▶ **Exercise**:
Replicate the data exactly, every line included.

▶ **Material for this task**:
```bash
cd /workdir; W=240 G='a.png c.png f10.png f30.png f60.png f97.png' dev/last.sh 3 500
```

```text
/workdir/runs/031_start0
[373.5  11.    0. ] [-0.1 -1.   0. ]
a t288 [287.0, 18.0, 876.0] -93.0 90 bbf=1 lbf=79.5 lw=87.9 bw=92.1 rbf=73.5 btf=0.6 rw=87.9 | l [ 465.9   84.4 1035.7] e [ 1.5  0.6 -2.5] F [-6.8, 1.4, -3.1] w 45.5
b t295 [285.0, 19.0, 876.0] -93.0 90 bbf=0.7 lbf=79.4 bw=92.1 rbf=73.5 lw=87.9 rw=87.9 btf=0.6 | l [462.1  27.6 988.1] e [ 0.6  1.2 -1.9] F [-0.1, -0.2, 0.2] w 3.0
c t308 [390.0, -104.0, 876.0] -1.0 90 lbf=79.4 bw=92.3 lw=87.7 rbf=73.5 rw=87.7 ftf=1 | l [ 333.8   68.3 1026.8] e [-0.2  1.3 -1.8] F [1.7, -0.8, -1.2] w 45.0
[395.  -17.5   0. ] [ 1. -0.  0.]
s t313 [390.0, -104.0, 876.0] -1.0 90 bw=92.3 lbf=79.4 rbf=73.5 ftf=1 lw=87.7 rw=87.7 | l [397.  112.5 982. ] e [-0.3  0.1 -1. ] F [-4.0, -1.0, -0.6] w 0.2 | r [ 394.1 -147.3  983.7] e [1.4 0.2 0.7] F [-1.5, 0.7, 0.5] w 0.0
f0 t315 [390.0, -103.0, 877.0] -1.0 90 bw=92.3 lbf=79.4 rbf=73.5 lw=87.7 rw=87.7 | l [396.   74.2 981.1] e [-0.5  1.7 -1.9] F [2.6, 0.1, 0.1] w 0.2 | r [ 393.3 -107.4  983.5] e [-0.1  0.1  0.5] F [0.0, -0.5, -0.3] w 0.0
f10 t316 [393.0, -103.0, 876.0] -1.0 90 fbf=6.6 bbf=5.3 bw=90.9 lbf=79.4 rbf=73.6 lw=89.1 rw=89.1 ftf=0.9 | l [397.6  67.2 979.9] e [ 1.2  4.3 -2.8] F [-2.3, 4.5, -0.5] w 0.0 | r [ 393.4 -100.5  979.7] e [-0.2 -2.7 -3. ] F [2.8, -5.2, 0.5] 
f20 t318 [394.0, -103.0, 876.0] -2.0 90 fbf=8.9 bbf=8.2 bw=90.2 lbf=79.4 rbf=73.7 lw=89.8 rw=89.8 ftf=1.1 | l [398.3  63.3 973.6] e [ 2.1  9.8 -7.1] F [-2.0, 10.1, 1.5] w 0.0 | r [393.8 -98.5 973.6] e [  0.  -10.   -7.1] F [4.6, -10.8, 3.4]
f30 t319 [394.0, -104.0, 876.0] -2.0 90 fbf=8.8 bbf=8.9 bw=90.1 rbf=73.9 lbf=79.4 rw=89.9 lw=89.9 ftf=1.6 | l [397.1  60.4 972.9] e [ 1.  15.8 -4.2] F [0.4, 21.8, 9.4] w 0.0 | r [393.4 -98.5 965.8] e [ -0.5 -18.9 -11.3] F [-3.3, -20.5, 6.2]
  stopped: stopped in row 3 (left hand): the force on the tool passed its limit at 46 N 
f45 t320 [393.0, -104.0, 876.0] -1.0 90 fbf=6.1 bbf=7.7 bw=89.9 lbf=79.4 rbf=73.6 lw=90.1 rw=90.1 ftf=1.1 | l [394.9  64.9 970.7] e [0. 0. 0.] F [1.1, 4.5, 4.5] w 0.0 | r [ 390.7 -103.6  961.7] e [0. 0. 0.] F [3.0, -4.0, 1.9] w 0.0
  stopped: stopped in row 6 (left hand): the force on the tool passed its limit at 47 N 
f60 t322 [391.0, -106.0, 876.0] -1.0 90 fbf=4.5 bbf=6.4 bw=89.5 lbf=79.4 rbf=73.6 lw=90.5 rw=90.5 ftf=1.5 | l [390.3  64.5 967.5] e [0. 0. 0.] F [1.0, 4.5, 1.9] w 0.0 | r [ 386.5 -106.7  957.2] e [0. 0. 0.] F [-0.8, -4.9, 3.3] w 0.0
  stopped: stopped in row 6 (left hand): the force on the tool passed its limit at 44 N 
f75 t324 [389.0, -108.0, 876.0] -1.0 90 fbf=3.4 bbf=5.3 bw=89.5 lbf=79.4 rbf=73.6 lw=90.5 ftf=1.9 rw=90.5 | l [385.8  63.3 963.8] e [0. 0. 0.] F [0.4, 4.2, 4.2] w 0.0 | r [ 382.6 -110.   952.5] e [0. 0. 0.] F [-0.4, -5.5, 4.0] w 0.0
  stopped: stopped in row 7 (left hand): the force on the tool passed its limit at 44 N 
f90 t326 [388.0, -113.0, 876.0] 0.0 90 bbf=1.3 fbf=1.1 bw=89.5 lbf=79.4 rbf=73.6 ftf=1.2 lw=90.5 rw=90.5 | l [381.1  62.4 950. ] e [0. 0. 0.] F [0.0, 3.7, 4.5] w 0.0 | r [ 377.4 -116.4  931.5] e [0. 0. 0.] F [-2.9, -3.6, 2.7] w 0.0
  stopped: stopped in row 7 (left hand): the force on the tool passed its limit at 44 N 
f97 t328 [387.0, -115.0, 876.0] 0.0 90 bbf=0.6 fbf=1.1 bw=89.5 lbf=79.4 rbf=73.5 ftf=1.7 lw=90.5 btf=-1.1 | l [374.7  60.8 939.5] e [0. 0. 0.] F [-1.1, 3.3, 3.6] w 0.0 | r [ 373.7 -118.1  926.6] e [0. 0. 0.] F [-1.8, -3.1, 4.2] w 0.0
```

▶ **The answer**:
```bash
cd /workdir; W=240 G='a.png c.png f10.png f30.png f60.png f97.png' dev/last.sh 3 500
```

```text
/workdir/runs/031_start0
[373.5  11.    0. ] [-0.1 -1.   0. ]
a t288 [287.0, 18.0, 876.0] -93.0 90 bbf=1 lbf=79.5 lw=87.9 bw=92.1 rbf=73.5 btf=0.6 rw=87.9 | l [ 465.9   84.4 1035.7] e [ 1.5  0.6 -2.5] F [-6.8, 1.4, -3.1] w 45.5
b t295 [285.0, 19.0, 876.0] -93.0 90 bbf=0.7 lbf=79.4 bw=92.1 rbf=73.5 lw=87.9 rw=87.9 btf=0.6 | l [462.1  27.6 988.1] e [ 0.6  1.2 -1.9] F [-0.1, -0.2, 0.2] w 3.0
c t308 [390.0, -104.0, 876.0] -1.0 90 lbf=79.4 bw=92.3 lw=87.7 rbf=73.5 rw=87.7 ftf=1 | l [ 333.8   68.3 1026.8] e [-0.2  1.3 -1.8] F [1.7, -0.8, -1.2] w 45.0
[395.  -17.5   0. ] [ 1. -0.  0.]
s t313 [390.0, -104.0, 876.0] -1.0 90 bw=92.3 lbf=79.4 rbf=73.5 ftf=1 lw=87.7 rw=87.7 | l [397.  112.5 982. ] e [-0.3  0.1 -1. ] F [-4.0, -1.0, -0.6] w 0.2 | r [ 394.1 -147.3  983.7] e [1.4 0.2 0.7] F [-1.5, 0.7, 0.5] w 0.0
f0 t315 [390.0, -103.0, 877.0] -1.0 90 bw=92.3 lbf=79.4 rbf=73.5 lw=87.7 rw=87.7 | l [396.   74.2 981.1] e [-0.5  1.7 -1.9] F [2.6, 0.1, 0.1] w 0.2 | r [ 393.3 -107.4  983.5] e [-0.1  0.1  0.5] F [0.0, -0.5, -0.3] w 0.0
f10 t316 [393.0, -103.0, 876.0] -1.0 90 fbf=6.6 bbf=5.3 bw=90.9 lbf=79.4 rbf=73.6 lw=89.1 rw=89.1 ftf=0.9 | l [397.6  67.2 979.9] e [ 1.2  4.3 -2.8] F [-2.3, 4.5, -0.5] w 0.0 | r [ 393.4 -100.5  979.7] e [-0.2 -2.7 -3. ] F [2.8, -5.2, 0.5] 
f20 t318 [394.0, -103.0, 876.0] -2.0 90 fbf=8.9 bbf=8.2 bw=90.2 lbf=79.4 rbf=73.7 lw=89.8 rw=89.8 ftf=1.1 | l [398.3  63.3 973.6] e [ 2.1  9.8 -7.1] F [-2.0, 10.1, 1.5] w 0.0 | r [393.8 -98.5 973.6] e [  0.  -10.   -7.1] F [4.6, -10.8, 3.4]
f30 t319 [394.0, -104.0, 876.0] -2.0 90 fbf=8.8 bbf=8.9 bw=90.1 rbf=73.9 lbf=79.4 rw=89.9 lw=89.9 ftf=1.6 | l [397.1  60.4 972.9] e [ 1.  15.8 -4.2] F [0.4, 21.8, 9.4] w 0.0 | r [393.4 -98.5 965.8] e [ -0.5 -18.9 -11.3] F [-3.3, -20.5, 6.2]
  stopped: stopped in row 3 (left hand): the force on the tool passed its limit at 46 N 
f45 t320 [393.0, -104.0, 876.0] -1.0 90 fbf=6.1 bbf=7.7 bw=89.9 lbf=79.4 rbf=73.6 lw=90.1 rw=90.1 ftf=1.1 | l [394.9  64.9 970.7] e [0. 0. 0.] F [1.1, 4.5, 4.5] w 0.0 | r [ 390.7 -103.6  961.7] e [0. 0. 0.] F [3.0, -4.0, 1.9] w 0.0
  stopped: stopped in row 6 (left hand): the force on the tool passed its limit at 47 N 
f60 t322 [391.0, -106.0, 876.0] -1.0 90 fbf=4.5 bbf=6.4 bw=89.5 lbf=79.4 rbf=73.6 lw=90.5 rw=90.5 ftf=1.5 | l [390.3  64.5 967.5] e [0. 0. 0.] F [1.0, 4.5, 1.9] w 0.0 | r [ 386.5 -106.7  957.2] e [0. 0. 0.] F [-0.8, -4.9, 3.3] w 0.0
  stopped: stopped in row 6 (left hand): the force on the tool passed its limit at 44 N 
f75 t324 [389.0, -108.0, 876.0] -1.0 90 fbf=3.4 bbf=5.3 bw=89.5 lbf=79.4 rbf=73.6 lw=90.5 ftf=1.9 rw=90.5 | l [385.8  63.3 963.8] e [0. 0. 0.] F [0.4, 4.2, 4.2] w 0.0 | r [ 382.6 -110.   952.5] e [0. 0. 0.] F [-0.4, -5.5, 4.0] w 0.0
  stopped: stopped in row 7 (left hand): the force on the tool passed its limit at 44 N 
f90 t326 [388.0, -113.0, 876.0] 0.0 90 bbf=1.3 fbf=1.1 bw=89.5 lbf=79.4 rbf=73.6 ftf=1.2 lw=90.5 rw=90.5 | l [381.1  62.4 950. ] e [0. 0. 0.] F [0.0, 3.7, 4.5] w 0.0 | r [ 377.4 -116.4  931.5] e [0. 0. 0.] F [-2.9, -3.6, 2.7] w 0.0
  stopped: stopped in row 7 (left hand): the force on the tool passed its limit at 44 N 
f97 t328 [387.0, -115.0, 876.0] 0.0 90 bbf=0.6 fbf=1.1 bw=89.5 lbf=79.4 rbf=73.5 ftf=1.7 lw=90.5 btf=-1.1 | l [374.7  60.8 939.5] e [0. 0. 0.] F [-1.1, 3.3, 3.6] w 0.0 | r [ 373.7 -118.1  926.6] e [0. 0. 0.] F [-1.8, -3.1, 4.2] w 0.0
```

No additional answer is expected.